Young Girl Reading, or The Reader (La Liseuse), is an 18th-century oil painting by Jean-Honoré Fragonard. It depicts an unidentified girl seated in profile, wearing a lemon yellow dress with white ruff collar and cuffs and purple ribbons, and reading from a small book held in her right hand. The painting is in the National Gallery of Art in Washington, DC.

== History ==
Jean-Honoré Fragonard had an extensive career. After he won the 1753 Prix de Rome with a painting titled Jeroboam Sacrificing to Idols, he became one of the foremost French painters in the Rococo style, which was filled with light colors, asymmetrical designs, and curved, natural forms. The Rococo style emerged in Paris during the eighteenth century, more specifically during the reign of Louis XV, when the French upper class experienced a new social and intellectual freedom. As Petra ten-Doesschate Chu stated, "Aristocrats and wealthy bourgeois focused on play and pleasure. Grace and wit were prized in social interactions. A new intellectual curiosity gave rise to a healthy skepticism toward well-worn truths." Fragonard was most drawn to the playful lives and loves of the aristocratic youth of his day.

The painting was purchased by the National Gallery of Art in Washington, DC in 1961 using funds donated by Ailsa Mellon Bruce, the daughter of Andrew W. Mellon, following her father's death. Ailsa Mellon Bruce was a well-known socialite in Manhattan and gained recognition in the art world from the numerous generous donations she gave to a variety of museums and art programs.

==Painting==
In Young Girl Reading, color helps convey emotion and mood. Fragonard used a typical Rococo color scheme, which consisted of soft, delicate colors and hues of gold. The pillow's violet tint, the darker-toned walls and armrest, and the female subject's rosy-toned skin and bright-yellow dress help create the illusion of warmth and joy, and a sense of sensuality. These bright colors present a strong contrast to the dark background and help the viewer home in on the curves and contours of the female form. Texture is created through Fragonard's loose, but energetic and gestural brushstrokes, as in the frills in the girl's dress. Texture helps create depth and contrast among different elements of the painting—for example, the walls, the dress, and armrest all have different textures created through different styles of brushstrokes.

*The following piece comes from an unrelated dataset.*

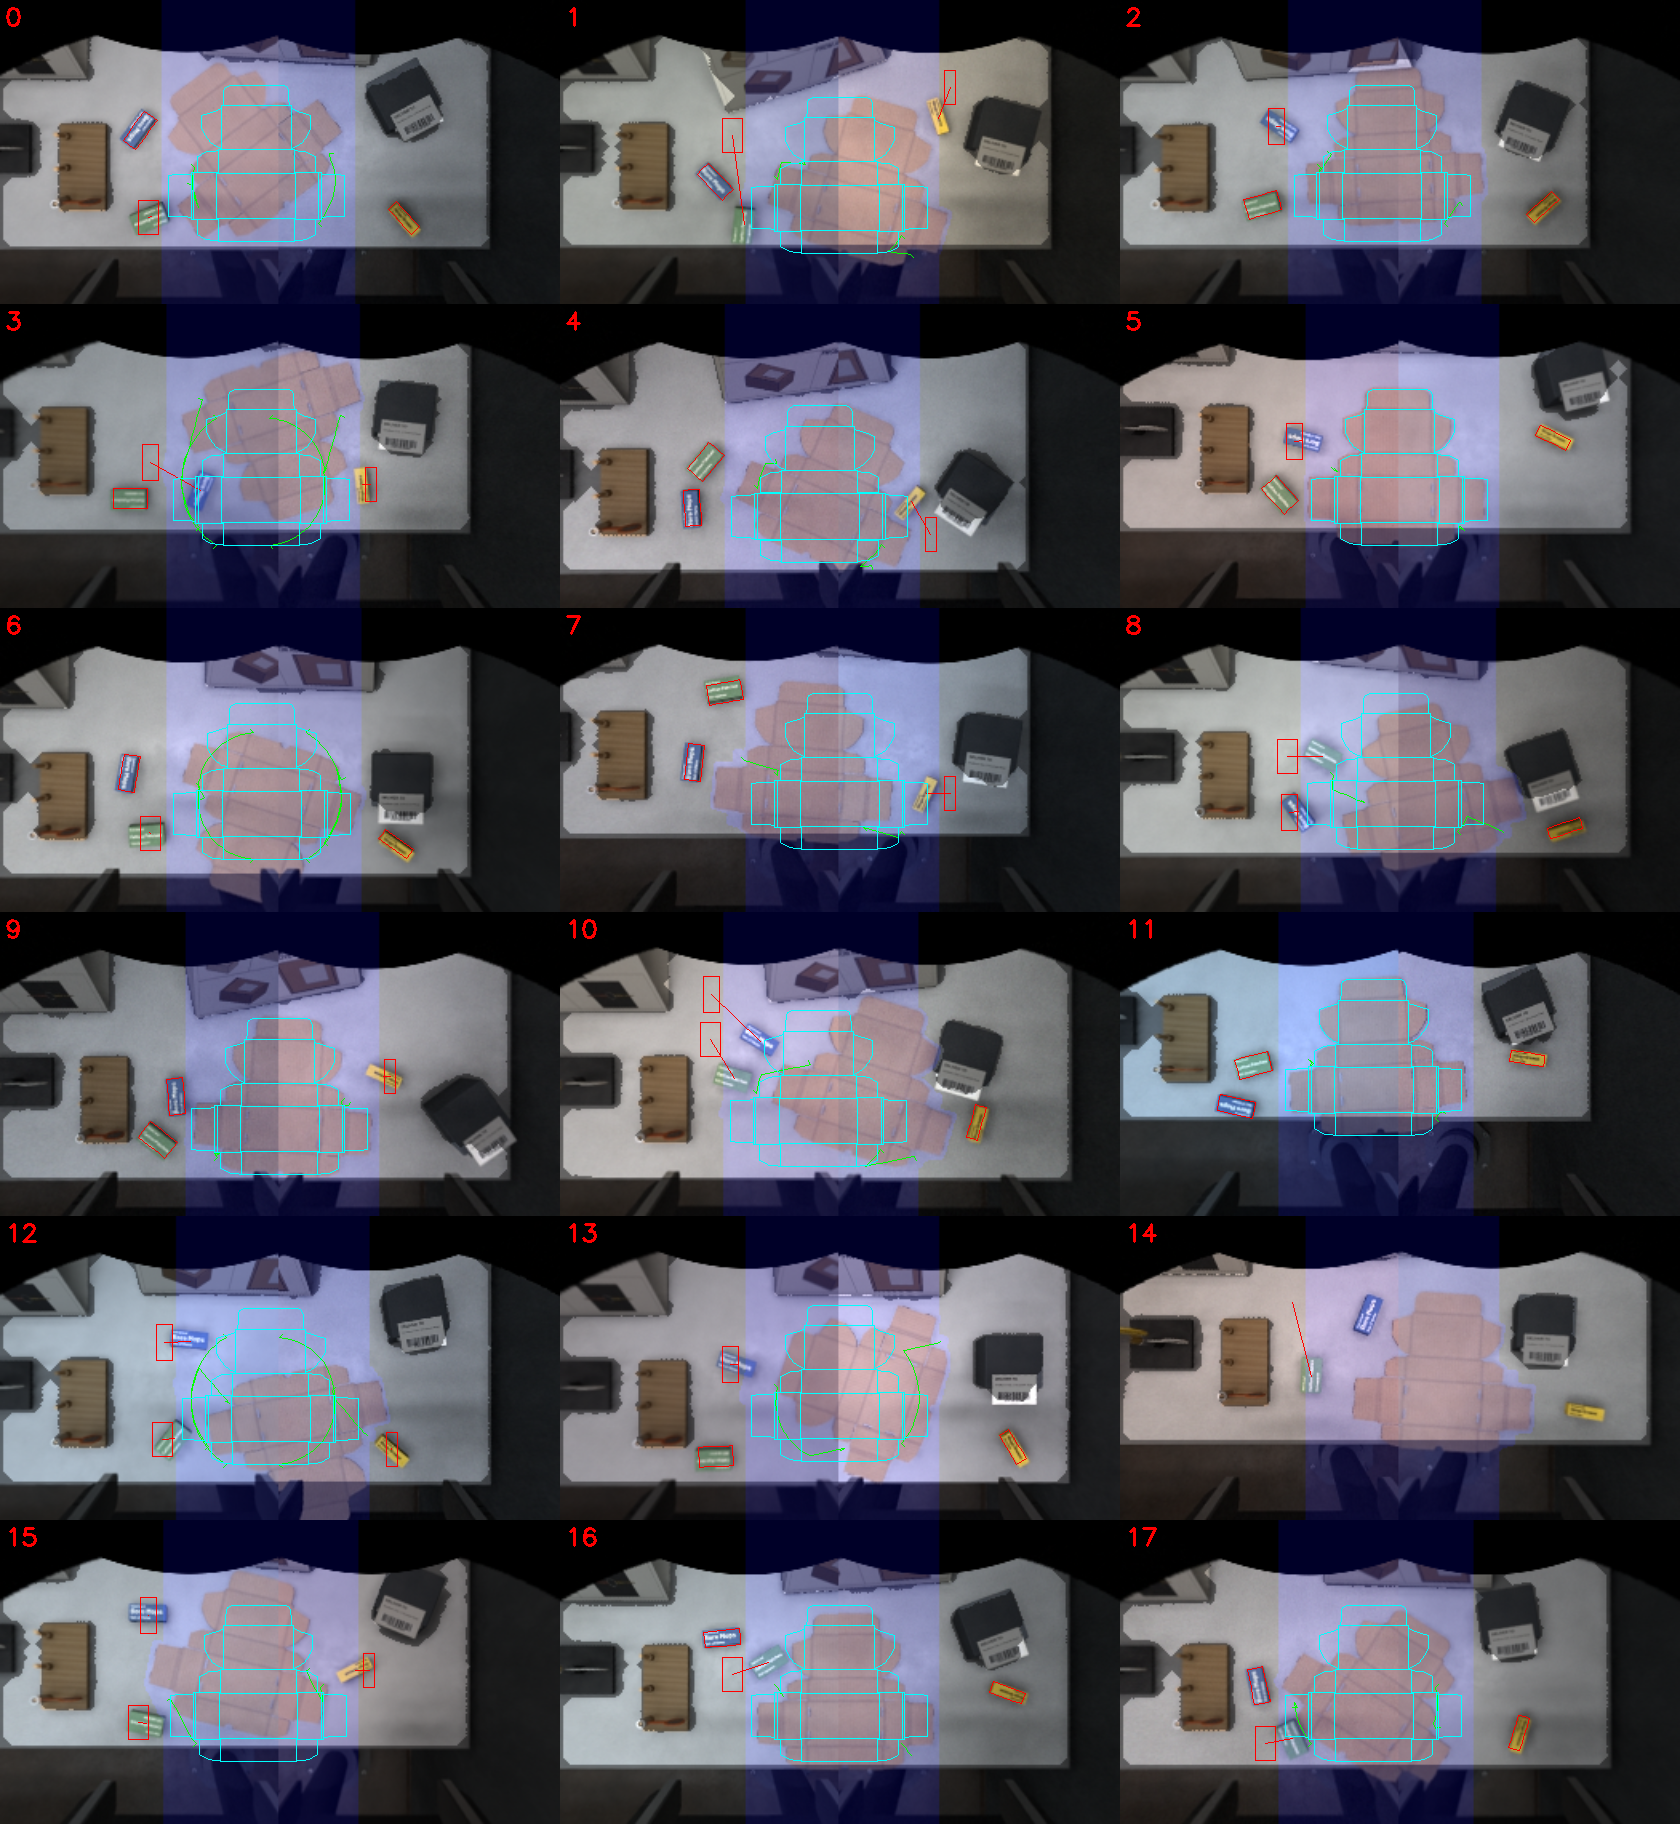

The work is more a genre painting of an everyday scene than a portrait, and the name of the sitter is not known. X-ray photography has revealed that the canvas originally featured a different head looking towards the viewer, which Fragonard painted over. It is one in a series of quickly executed paintings by Fragonard featuring young girls, known as figures de fantaisie.

The painting was not a completed academic work, and probably passed through the hands of several collectors and dealers in France. It was owned by surgeon Théodore Tuffier, and came to the US before 1930, when it was in the collection of Alfred W. Erickson in New York, founder of the advertising agency McCann Erickson. It was inherited by his wife Anna Edith McCann Erickson in 1936, and following her death in 1961 it was bought by the National Gallery of Art.